Cette force contribue au maintien des contacts et joue donc un rôle analogue à celui
qui a été exposé en se référant aux figures précédentes. A titre d'exemple, un tel
dispositif appliqué à un contacteur de calibre nominal de 12 A pourra supporter des
courants efficaces de 5 KA au lieu de 1,7 KA en l'absence des pièces magnétiques de
maintien.
[0044] On notera que, dans les modes d'exécution des figures 6 à 13, qui convient particulièrement
à la réalisation de contacteurs de petits ou moyens calibres, les conducteurs de support
des contacts fixes ne sont pas repliés et n'exercent pas de forces électrodynamiques
de répulsion notables. Toutefois, au niveau de la tache de contact, comme on l'a expliqué
ci-dessus apparaît un effet de striction qui se traduit finalement par des forces
de répulsion que la force supplémentaire de maintien permettra de vaincre, jusqu'à
un certain seuil de courant.
[0045] Il va de soi que les formes de contacts représentées aux différentes figures ne sont
pas limitatives. En particulier, dans le cas où le pont de contact serait de nature
à établir un circuit capacitif, ce qui provoquerait, lors de la fermeture, la naissance
de transitoires de fréquences allant de 500 à 1000Hz par exemple, avec des courants
de crête élevés, les solutions décrites permettraient également de contre-carrer l'effet
de ces transitoires.
[0046] Le dispositif pourrait s'appliquer à des ensembles à contacts simple coupure.

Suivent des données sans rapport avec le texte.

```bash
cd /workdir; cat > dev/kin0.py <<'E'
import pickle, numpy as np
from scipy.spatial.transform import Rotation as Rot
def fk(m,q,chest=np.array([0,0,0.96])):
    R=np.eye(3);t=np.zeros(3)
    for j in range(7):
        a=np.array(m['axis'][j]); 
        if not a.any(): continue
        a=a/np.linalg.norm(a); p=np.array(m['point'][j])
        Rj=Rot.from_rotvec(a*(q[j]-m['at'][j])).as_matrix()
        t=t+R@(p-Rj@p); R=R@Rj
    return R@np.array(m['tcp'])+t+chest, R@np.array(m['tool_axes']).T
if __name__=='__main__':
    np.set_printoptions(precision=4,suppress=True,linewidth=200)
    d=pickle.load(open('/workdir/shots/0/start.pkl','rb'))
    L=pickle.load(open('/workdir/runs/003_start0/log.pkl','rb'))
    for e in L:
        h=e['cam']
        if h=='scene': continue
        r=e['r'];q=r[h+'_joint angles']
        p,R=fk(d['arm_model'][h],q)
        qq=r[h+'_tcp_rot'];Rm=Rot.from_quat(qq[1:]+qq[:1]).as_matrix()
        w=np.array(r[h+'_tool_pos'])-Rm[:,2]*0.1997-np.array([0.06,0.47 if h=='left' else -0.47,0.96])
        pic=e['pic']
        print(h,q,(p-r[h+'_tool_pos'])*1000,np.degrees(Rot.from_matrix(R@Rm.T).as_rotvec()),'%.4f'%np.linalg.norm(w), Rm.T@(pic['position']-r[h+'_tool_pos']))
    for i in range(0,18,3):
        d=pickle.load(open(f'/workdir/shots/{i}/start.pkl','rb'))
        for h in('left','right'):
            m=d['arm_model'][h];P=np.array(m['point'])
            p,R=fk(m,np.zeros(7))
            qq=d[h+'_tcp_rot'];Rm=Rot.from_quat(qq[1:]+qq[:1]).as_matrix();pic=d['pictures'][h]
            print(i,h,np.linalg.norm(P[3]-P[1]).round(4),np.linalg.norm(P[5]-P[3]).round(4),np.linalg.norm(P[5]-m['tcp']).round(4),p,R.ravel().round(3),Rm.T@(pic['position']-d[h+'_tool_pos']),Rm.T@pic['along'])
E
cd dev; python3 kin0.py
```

La
forme et la disposition de la ou des pièces magnétiques pourraient faire l'objet de
variantes, ainsi que celles de l'ensemble de contact lui-même.
[0047] Pour que les forces de compensation soient importantes, il est avantageux que tous
les entrefers restent relativement faibles en position de fermeture; dans les modes
d'exécution des figures 6 à 10, les entrefers actifs sont définis par la fente du
U.
[0048] Dans un mode de réalisation simplifié du dispositif décrit aux figures 11 à 13 (où
un emboîtement des diverses pièces est obtenu par une forme en V), des pièces correspondant
à celles référencées par 17, 18, 19 pourraient présenter des formes plates ou rectilignes,
des moyens non décrits, mais évidents pour l'homme de l'art, permettant par ailleurs
d'assurer un maintien latéral du pont de contact et des pièces ferro-magnétiques.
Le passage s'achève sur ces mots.